In Persuasion, Anne argues with a sailor about the constancy of men and women’s love and claims for her sex the privilege of loving longest, long past when all hope has gone. I have no interest in making generalized assumptions about female kind, but I will say that I do this. I do this for the sake of what has come before. I do this with people, with friendships that have long since failed to be anything but pantomime and re-enactment and with formerly awe-inspiring idols who turned and showed me their zippers a long time ago.


I also do this with art, music and especially with books. It’s been a long time since I’ve fallen out of love with a person, book, movie or thing that has been a long standing favorite. At least, that is, become disenchanted with it in a way that is a conscious, deliberate process when I wasn’t quite sure that was what I wanted, rather than a slow, natural and gentle falling away that makes total sense and offers no conflict of understanding or sense of having the rug pulled out from under me. But that streak is over.

***
Kay’s books have been on my favorites pile for over a decade now. In and of themselves, they are not perhaps worth this depth of feeling now that I reconsider them. They are comfort reads, things I reach for when I want a tale told by a fireside on a winter’s night or on a lazy summer afternoon. But they are one of those names. An immediate touchstone when I’m asked for favorites, something that hit me at the right time and lead me a lot of other places. There's a lot to love in his books. He is a writer who always wanted to be a poet, and that shows, positively in his writing. The imagery can be beautiful and his settings lush and detailed. His habit of drawing from archetypes and connecting each of his books in a dream alternate universe of history serves him well. Since he stated his worship for the Old Stories in his first trilogy (Fionavar), he’s done a lovely job deconstructing each legend or tale down into the parts that matter. What I have loved about his writing is what I thought the point of this exploration was: to take the importance off the words and events and put it back where it matters- on the humans involved. Who are the people whose names turn up in history’s famous and turbulent times? Why do they make the choices that they do? Are they another race of “heroes” and Great Men or people in a particular situation who decided to be brave that one time? He did a great job making things make sense from a more everyday, practical angle, while still keeping the mystery, awe and adventure that makes these stories fun to hear to begin with. He added to the experience.
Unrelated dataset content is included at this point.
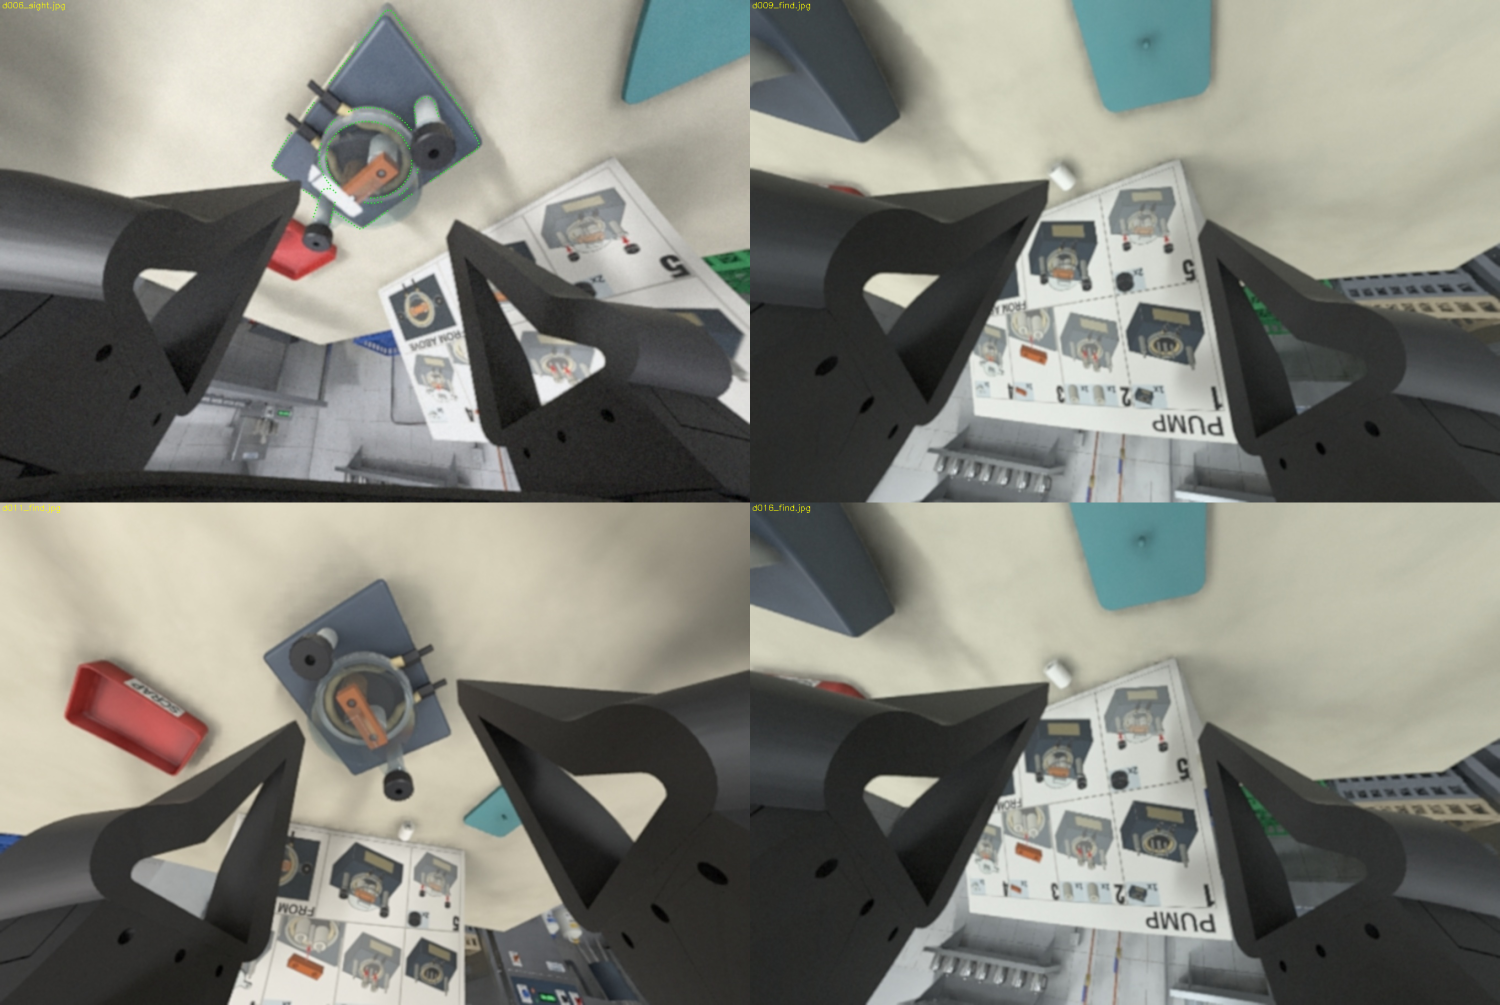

But not anymore. At least, not with his last couple of books. Since Ysabel, it seems like the focus has shifted. The lens is no longer as much about bringing out the characters from the tapestry and giving them three dimensions. It seems like now he’s decided his deconstruction is about the structure of the tale itself. He uses his usual methods of looking at an important time through the people who lived it, but the point no longer seems to be to illuminate these characters as they are and where they are. Now it seems like it’s about telling me a tired old story and sing it to comment on the nature of storytelling and its differences from history, myth and legend. We’re not being taken inside the depths to see what it’s like living there anymore. We’re back on the outside again, just like Fionavar, looking in at people we don’t understand, who make no sense in their context, and are shaped to fit the tale rather than the other way around. People are gone and story is back.

So what, you may say. Authors are allowed to and should evolve and explore different things. I agree with you. This doesn’t sound, necessarily, like a bad evolution in and of itself. If you spent that much time exploring stories through your characters, you might have found out some things that you wanted to share too. Isn’t that the point of writing? Sure. But only if it works and tells you something new. Unfortunately I think that this new tactic has ultimately gotten rid of everything he’s good at and brought into sharp relief the things that have never been his strong suit.*

To start with, since I am no longer looking at and involved with his characters or involved with the loveliness of his writing (I’ve seen enough of it to be past the first blush of that, especially since a lot of it can be repetitive), I’ve spent a lot of time thinking about his message and the ultimate point of what he says. That is: what is the function of what he writes? What is the function of this character’s thoughts, of that character’s arc? Why is it that women smile and die and men hang their heads in sorrow and live? Most importantly, why are we singing an elegy for this moment that we’re experiencing? Why do we care that one era is dying and another is about to be born? How is this enriching my understanding of why these sorts of conflicts happen or those decisions are made? Kay found his answer to this through people before. I was on board with that. That makes sense to me. People screw other people and their morals for the sake of their children. People make decisions that are hazardous to their health because they think they have nothing left to lose. People keep secrets to protect others and people hold pointless grudges because they are bitter about the way their life turned out.

Not anymore. Now characters are now a function of the plot and it shows. For example, in this book we’re exploring the nature of what makes a hero and how his legend is made after his death. This is a common theme in Kay’s writing. He’s done it well before, exploring the ambiguity of a figure like El Cid and his motivations, or a true believer in nationalism who ends up forging a country from battling fragments through twenty years of work. Now, in this book, we have a hero who we are just asked to believe is a hero because Kay says he is. Instead of proving that to us and showing us a person earning his way to the top, the man inside the legend, he It seems he’s abandoned the theory that every hero is a person and returned to the Great Man theory once more.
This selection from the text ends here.